Карлик живо развернулся на пульте, я наклонился, заглядывая в крестообразную прореху между листами железа. Развалины закончились, по левую руку тянулся пустырь с одинокими постройками вдалеке, справа — поля люберецких кормильцев. Далеко в небе летели два дирижабля.
— Это могут быть те, которые небоходы послали в Арзамас? — спросил я.
— Не знаю, — покачала головой Юна. — Если так, то почему только два? На двух дирижаблях можно увезти совсем немного людей… Нам бы как-то позвать их! Сигнал подать по кодексу…
— Что ещё за кодекс? — проворчал Чак.
—
— Дирижабли далеко за Разломом летят, а мы только к нему подъезжаем. — Чак слез с пульта и повесил на плечо карабин. — И что-то не нравится мне там справа, чё это там такое катит через поля? Человече, а ну давай наверх вылезем, оглядимся.
Выхлопная труба изрыгала клубы дыма, ветер рвал их, и они тёмными клочьями пролетали над нашими головами.
— Это «тевтонцы»! — По пояс высунувшись из люка, Чак стукнул кулаком по ладони. — Четыре штуки! Откуда они здесь?
— В тепловозе нет бинокля? — спросил я.
Он покачал головой, глядя на машины, которые приближались к каналу по земляной дороге на краю широкого поля. Между берегами канала протянулся бревенчатый мост без ограды, рядом медленно вращалось колесо водяной мельницы.
Я отодвинулся от люка, упираясь ладонями в железо. Свистел ветер, тепловоз приближался к Разлому. Далеко в стороне виднелась переправа, которую мы пересекли, направляясь к Балашихе, но сейчас нам предстояло проехать по решётчатой конструкции с тремя полукруглыми пролётами опорных ферм.
— Гест их послал, точно. — Чак уселся на краю люка. — Раз они уже сюда доехали, значит, монахи ночью нападение кланов отбили.
Машины одна за другой преодолели мост. Дальше дорога, огибая поле, сворачивала под прямым углом и впереди пересекала невысокую насыпь, по которой тянулись рельсы. Между перекрёстком и Разломом было с полкилометра, не больше.
— Увеличь скорость, — сказал я. — Мы должны проехать то место, прежде чем эти тачки там окажутся.

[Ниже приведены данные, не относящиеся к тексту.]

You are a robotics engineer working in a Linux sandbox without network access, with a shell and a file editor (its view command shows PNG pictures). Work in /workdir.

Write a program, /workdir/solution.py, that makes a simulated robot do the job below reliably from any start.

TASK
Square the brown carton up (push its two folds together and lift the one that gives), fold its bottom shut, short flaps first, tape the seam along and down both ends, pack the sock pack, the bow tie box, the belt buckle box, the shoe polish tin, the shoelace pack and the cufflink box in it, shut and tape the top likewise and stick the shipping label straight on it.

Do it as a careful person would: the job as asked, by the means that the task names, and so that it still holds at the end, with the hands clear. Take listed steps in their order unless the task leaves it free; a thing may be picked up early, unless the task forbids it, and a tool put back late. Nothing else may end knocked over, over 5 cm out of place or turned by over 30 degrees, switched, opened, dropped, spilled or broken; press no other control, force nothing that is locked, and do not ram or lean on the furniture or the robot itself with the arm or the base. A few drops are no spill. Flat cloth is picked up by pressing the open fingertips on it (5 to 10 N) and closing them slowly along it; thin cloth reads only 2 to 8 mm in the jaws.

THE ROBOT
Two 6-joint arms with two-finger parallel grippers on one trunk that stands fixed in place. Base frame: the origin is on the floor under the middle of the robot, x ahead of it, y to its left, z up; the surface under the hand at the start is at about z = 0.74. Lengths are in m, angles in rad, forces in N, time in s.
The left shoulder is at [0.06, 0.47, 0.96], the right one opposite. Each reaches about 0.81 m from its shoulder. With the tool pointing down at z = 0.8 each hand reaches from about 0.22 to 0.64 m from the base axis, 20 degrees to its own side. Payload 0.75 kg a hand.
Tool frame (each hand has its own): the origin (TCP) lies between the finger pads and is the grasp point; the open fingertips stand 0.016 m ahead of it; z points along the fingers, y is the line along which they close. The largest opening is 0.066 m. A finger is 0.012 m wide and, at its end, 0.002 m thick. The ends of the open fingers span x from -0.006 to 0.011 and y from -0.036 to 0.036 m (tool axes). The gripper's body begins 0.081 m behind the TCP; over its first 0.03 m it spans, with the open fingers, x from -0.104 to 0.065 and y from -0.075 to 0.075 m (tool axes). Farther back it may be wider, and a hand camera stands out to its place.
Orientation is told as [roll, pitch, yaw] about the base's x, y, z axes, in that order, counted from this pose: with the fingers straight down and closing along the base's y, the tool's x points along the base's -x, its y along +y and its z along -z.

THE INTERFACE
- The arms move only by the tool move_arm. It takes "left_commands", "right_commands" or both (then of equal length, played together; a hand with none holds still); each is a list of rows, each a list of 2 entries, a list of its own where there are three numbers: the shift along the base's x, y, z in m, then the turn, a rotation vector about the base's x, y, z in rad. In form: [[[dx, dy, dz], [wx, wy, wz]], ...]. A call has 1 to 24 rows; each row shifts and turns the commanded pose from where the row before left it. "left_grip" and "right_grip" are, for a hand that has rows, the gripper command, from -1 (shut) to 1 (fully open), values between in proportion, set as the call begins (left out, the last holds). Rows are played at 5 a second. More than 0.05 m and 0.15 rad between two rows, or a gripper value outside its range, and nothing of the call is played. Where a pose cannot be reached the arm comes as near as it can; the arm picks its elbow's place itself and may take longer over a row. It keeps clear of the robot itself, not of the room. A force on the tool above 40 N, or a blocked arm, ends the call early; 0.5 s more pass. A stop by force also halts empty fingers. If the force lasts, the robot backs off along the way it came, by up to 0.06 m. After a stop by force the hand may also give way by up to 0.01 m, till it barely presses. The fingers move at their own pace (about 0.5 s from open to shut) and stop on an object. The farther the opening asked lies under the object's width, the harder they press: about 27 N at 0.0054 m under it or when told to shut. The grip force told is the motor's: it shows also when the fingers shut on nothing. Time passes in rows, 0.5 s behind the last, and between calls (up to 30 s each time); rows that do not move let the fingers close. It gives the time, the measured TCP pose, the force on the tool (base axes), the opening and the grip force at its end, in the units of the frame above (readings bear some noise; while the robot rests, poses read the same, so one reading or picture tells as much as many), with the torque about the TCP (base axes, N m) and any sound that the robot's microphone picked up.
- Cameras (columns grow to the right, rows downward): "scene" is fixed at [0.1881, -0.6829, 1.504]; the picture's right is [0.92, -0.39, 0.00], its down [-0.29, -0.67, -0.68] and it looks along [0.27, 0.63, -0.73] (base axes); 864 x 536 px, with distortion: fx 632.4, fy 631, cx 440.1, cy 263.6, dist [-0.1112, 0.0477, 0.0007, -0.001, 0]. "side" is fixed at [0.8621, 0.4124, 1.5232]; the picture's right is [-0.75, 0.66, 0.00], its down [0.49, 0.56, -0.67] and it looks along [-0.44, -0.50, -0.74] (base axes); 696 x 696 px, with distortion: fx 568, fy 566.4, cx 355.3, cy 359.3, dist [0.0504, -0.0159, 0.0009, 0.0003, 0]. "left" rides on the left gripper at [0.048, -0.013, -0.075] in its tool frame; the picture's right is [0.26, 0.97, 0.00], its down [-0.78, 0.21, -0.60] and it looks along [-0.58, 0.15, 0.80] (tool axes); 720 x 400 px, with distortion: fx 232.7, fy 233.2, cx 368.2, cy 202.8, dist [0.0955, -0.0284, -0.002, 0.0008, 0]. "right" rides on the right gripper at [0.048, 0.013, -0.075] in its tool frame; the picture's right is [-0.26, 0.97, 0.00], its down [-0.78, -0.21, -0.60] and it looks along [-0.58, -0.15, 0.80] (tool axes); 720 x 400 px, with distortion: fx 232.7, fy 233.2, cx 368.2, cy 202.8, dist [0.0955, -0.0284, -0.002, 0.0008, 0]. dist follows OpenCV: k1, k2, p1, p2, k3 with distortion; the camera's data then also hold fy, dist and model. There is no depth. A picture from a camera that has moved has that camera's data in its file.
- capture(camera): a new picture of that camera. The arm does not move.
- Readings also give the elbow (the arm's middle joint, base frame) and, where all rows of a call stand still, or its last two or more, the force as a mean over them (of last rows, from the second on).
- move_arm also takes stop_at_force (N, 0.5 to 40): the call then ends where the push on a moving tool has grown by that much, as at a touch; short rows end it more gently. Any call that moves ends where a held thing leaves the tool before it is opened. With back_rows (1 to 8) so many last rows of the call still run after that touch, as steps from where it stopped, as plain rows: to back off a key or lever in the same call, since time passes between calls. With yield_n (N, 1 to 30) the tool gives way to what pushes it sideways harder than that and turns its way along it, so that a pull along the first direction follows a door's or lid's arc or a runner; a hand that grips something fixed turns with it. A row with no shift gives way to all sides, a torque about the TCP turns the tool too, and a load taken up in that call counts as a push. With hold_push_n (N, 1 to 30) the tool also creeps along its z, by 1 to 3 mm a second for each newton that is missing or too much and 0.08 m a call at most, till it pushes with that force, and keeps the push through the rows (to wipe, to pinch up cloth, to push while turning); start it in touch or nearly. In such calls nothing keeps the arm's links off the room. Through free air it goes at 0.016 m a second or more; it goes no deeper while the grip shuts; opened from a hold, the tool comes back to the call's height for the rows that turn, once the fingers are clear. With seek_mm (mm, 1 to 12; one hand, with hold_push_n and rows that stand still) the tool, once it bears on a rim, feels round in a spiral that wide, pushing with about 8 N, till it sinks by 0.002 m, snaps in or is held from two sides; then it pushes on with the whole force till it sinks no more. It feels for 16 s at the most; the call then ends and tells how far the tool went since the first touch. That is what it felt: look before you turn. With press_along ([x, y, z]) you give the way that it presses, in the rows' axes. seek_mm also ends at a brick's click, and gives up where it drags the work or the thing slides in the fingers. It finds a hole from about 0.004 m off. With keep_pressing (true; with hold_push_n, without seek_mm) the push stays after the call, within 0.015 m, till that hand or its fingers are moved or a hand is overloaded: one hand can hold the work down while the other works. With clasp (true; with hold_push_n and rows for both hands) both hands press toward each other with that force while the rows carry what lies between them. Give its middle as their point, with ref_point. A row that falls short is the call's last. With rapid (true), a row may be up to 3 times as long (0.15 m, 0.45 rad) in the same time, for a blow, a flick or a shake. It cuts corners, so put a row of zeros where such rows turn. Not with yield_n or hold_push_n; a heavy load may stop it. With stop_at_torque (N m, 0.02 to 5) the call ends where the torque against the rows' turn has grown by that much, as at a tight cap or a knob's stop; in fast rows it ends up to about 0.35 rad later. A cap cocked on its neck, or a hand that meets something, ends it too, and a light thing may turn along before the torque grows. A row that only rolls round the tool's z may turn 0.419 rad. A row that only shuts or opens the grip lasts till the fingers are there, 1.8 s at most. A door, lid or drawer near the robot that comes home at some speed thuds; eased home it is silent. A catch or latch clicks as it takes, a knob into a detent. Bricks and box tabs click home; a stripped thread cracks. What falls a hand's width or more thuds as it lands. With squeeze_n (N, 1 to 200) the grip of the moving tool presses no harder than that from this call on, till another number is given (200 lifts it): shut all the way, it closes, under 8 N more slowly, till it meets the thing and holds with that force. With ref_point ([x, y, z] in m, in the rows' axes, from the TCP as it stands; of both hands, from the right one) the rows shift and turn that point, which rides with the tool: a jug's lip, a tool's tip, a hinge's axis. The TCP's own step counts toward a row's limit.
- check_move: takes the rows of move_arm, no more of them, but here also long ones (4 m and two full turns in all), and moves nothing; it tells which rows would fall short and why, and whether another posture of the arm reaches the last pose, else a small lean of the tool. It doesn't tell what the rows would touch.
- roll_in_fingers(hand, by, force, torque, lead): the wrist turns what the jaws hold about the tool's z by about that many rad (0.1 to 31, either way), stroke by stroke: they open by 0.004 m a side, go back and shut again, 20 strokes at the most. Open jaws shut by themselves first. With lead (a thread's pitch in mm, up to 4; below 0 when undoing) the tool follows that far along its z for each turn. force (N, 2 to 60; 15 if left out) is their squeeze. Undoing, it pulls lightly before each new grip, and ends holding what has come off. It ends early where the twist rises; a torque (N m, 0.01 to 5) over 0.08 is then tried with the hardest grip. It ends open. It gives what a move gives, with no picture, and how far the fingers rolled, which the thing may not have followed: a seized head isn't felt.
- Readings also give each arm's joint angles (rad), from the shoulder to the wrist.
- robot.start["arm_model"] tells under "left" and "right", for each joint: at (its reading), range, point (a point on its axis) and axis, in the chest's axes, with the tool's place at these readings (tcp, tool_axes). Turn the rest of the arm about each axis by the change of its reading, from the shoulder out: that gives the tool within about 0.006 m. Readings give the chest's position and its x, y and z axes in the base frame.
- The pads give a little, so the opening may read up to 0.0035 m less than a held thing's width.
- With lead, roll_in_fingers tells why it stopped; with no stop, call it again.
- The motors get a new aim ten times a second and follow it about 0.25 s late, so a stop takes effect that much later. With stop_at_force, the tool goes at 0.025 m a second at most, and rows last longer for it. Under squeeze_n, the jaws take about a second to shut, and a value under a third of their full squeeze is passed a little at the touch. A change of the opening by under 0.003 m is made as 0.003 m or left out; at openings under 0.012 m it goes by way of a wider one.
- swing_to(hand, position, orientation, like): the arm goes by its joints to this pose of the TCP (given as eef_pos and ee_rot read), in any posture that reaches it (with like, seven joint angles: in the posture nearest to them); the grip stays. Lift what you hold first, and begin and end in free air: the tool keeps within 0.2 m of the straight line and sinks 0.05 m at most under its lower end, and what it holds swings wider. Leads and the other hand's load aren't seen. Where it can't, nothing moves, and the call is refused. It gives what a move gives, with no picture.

— Не могу я сильнее гнать, движок в разнос пойдёт.
Я толкнул его в плечо.
— Увеличь насколько сможешь! Посмотри на этот мост — «тевтонцы» по нему не проедут. Там же балки сплошные и дыры между ними, только по рельсам можно. Надо проскользнуть перед машинами. Они свернут за нами, но ехать дальше им придётся по траве вдоль этой насыпи. Мне отсюда по ним легче стрелять будет, чем им вверх. А как въедем на мост — всё, считай, мы от них оторвались. Давай!
Он полез вниз, и я крикнул:
— И принеси мне ещё патроны! Всё, что есть!
Я сел посреди крыши, широко расставив согнутые в коленях ноги, лицом к «тевтонцам». Поднял автомат. Монахи уже сворачивали на ту часть дороги, которая шла прямиком к насыпи и взбиралась по её склону. Между шпалами там лежал щебень, с другой стороны дорога продолжалась — спускаясь с насыпи, уходила в глубь пустыря. «Тевтонцы» ехали быстрее тепловоза, но мы были ближе к перекрёстку.
Железная крыша дрожала и дёргалась подо мной. Я попытался лечь, и бок прострелила боль. На глазах выступили слёзы; смахнув их рукавом, я осторожно выпрямил ноги. Растянулся на животе поперёк крыши, упёрся в неё локтями и приставил приклад к плечу.